Barney Bubbles was born Colin Fulcher on July 30, 1942 – this year marks what would have been his 80th birthday.
Spending five years as an award-winning student at Twickenham art school in south west London, where his first poster was for an early concert by the Rolling Stones, he honed his craft in the 1960s by working for a typographic studio in Soho before being recruited as senior graphic designer by the lifestyle mogul Sir Terence Conran.
After producing ‘straight’ product designs for Habitat and such clients as the cider company HP Bulmer (his logo for their Strongbow brand endured for decades) he tuned in, turned on and dropped out, changing his name to Barney Bubbles, operating psychedelic light shows at underground venues in London and San Francisco and art directing such underground magazines as OZ and Friends.
Soon Bubbles was designing eye-popping record sleeves and posters for such counter-cultural acts as Hawkwind and was one of the few designers to make the leap in the 70s to work with punk, new wave and post-punk acts such as Elvis Costello, The Damned, Depeche Mode, Ian Dury, Johnny Moped and Nick Lowe.

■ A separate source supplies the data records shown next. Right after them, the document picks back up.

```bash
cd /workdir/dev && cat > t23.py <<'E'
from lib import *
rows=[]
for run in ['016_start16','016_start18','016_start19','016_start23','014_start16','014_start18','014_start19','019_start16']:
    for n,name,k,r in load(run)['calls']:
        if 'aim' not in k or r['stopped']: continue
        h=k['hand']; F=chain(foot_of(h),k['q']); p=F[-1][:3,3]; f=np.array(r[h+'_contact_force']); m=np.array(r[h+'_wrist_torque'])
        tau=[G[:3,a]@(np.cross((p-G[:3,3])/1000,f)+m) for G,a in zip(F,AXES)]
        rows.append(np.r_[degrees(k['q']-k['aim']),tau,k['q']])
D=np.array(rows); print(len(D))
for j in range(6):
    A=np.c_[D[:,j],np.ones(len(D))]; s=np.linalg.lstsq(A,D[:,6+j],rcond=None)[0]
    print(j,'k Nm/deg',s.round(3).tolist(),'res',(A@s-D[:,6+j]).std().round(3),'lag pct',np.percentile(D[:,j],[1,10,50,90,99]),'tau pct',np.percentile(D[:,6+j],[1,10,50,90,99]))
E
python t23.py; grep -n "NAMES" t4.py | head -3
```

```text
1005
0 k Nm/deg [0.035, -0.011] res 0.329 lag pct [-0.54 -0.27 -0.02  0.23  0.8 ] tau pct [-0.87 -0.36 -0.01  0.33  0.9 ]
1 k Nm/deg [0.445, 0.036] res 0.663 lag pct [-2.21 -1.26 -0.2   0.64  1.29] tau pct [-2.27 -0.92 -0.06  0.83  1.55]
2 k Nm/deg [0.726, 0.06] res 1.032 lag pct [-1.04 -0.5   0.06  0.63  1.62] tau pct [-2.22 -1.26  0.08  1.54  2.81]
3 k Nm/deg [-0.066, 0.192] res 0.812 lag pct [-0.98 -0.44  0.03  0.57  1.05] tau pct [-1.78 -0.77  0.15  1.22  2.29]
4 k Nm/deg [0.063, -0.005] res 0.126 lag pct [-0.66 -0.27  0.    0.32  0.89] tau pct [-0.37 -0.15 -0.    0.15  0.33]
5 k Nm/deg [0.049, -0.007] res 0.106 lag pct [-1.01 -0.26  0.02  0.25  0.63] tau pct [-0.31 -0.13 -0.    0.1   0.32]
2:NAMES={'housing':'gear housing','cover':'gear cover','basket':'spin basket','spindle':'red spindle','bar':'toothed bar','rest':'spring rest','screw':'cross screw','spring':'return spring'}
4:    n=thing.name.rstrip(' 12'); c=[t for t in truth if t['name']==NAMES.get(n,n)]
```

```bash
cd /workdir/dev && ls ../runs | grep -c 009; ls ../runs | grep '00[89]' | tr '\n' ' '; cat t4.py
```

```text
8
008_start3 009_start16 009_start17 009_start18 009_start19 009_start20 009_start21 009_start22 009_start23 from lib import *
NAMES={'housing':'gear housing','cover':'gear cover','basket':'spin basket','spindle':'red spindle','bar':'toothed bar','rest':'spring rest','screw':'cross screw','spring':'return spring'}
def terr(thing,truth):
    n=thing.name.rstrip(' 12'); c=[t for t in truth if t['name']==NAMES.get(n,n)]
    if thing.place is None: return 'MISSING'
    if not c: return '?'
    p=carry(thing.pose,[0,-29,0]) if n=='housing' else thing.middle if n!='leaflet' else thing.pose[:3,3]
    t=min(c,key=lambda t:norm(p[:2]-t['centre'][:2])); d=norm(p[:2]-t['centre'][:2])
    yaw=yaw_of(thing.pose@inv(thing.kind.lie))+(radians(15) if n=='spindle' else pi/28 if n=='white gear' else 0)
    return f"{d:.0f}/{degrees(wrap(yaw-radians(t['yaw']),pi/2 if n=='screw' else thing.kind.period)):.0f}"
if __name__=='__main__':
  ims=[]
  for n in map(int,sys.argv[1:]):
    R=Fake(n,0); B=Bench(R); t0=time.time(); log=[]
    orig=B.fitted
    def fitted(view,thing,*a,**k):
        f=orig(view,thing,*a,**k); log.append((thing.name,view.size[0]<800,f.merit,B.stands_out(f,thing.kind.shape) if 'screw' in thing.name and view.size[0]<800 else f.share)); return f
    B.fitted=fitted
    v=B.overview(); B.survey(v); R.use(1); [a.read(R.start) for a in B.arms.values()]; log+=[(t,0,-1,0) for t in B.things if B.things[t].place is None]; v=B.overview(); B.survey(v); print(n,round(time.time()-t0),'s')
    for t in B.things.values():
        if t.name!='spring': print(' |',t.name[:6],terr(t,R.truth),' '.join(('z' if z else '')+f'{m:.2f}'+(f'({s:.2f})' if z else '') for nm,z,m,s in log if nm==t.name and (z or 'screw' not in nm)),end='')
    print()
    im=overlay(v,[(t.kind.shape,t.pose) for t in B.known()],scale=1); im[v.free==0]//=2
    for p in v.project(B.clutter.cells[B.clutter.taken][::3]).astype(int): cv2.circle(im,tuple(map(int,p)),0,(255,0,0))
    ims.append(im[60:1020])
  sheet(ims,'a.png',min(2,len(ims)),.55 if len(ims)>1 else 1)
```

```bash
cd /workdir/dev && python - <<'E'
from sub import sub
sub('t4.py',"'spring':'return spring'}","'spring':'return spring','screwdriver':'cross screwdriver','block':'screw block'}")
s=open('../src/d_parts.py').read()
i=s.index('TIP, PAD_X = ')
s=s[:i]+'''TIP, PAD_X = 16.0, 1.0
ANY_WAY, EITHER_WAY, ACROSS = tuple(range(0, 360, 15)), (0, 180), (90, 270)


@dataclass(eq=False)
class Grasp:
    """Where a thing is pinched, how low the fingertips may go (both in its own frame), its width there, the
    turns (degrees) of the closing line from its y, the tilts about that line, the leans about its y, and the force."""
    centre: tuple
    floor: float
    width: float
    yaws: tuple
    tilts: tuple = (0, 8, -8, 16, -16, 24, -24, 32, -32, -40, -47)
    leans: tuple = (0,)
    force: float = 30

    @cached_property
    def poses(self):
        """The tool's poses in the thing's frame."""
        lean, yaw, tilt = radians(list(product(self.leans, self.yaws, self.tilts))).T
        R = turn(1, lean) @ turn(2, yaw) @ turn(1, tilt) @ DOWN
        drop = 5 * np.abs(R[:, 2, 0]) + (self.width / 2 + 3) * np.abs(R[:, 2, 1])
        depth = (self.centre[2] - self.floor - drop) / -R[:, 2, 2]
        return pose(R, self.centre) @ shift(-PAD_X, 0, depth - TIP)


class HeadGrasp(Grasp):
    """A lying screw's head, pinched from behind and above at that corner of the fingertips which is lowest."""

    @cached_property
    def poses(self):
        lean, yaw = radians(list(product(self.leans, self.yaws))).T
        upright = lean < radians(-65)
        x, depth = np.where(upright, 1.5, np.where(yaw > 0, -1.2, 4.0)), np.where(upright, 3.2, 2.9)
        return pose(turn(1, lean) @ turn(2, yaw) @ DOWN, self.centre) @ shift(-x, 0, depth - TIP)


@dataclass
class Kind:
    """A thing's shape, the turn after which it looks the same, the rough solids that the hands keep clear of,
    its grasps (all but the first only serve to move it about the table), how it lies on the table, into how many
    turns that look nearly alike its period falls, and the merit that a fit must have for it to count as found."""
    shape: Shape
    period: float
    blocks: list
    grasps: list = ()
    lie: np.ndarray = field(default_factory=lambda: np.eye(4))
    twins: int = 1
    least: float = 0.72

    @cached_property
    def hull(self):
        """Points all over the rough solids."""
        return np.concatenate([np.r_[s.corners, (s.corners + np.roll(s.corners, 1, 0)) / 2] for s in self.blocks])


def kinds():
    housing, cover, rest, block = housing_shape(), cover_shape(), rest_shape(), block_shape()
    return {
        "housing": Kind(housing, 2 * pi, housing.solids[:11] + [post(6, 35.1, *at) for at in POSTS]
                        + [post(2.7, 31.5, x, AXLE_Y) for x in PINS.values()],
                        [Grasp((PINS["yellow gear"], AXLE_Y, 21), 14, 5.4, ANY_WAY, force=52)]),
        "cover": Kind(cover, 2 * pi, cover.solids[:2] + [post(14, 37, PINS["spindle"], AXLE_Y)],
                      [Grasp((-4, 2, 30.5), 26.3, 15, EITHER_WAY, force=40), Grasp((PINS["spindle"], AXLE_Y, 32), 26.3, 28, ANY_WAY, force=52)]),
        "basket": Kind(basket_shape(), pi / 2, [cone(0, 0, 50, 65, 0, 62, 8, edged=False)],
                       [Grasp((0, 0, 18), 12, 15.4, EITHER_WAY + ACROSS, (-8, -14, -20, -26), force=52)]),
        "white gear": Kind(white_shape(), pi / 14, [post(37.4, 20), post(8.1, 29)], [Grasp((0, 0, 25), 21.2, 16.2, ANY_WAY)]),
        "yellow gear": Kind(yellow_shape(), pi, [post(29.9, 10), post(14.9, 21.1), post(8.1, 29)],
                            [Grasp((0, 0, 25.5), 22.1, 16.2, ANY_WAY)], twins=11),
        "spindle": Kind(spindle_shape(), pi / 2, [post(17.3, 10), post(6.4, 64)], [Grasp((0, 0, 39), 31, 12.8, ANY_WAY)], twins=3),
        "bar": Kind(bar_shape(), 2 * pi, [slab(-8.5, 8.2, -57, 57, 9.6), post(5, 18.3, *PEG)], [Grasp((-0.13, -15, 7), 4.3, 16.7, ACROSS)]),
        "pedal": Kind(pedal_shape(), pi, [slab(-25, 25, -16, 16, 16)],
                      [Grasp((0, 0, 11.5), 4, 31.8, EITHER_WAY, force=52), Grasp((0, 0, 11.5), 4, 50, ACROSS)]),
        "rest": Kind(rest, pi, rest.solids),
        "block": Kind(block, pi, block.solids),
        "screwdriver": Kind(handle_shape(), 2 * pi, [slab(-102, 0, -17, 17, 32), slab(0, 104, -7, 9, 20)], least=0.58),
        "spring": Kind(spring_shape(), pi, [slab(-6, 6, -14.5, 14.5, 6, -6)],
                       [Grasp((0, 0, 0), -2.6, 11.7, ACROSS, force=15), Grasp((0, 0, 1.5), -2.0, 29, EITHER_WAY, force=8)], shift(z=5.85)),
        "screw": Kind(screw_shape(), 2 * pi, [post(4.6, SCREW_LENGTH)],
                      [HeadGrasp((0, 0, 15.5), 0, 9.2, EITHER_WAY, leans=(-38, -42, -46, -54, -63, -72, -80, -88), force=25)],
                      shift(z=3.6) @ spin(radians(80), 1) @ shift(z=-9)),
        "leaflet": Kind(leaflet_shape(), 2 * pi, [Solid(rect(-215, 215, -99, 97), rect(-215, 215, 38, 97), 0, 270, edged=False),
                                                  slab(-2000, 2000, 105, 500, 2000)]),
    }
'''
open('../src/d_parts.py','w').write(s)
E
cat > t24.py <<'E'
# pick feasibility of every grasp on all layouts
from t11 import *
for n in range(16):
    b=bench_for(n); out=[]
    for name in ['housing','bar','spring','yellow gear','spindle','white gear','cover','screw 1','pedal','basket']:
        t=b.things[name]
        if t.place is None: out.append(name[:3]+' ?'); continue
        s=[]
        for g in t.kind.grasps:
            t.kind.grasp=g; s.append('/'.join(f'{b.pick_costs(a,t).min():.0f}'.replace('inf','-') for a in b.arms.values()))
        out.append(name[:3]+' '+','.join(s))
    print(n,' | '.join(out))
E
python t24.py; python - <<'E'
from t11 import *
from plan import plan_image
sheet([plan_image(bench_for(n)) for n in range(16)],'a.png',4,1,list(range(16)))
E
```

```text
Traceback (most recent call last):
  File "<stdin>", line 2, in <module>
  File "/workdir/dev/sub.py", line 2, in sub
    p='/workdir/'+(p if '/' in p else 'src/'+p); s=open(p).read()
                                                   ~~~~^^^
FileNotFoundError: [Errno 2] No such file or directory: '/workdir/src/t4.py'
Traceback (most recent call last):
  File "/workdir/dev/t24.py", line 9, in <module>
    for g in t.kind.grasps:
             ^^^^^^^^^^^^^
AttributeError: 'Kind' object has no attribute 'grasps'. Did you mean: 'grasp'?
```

He also directed music videos, including for The Specials’ era-defining number one single Ghost Town, produced furniture, redesigned the New Musical Express – creating the logo the music paper uses online to this day – and painted privately.
Sadly, the fragile Bubbles died at his own hand on the day US nuclear weapons arrived in the UK in 1983.
His work has subsequently been featured in major exhibitions and is avidly collected all over the world; examples reside in the permanent collections of such institutions as New York’s Metropolitan Museum of Art and London’s V&A.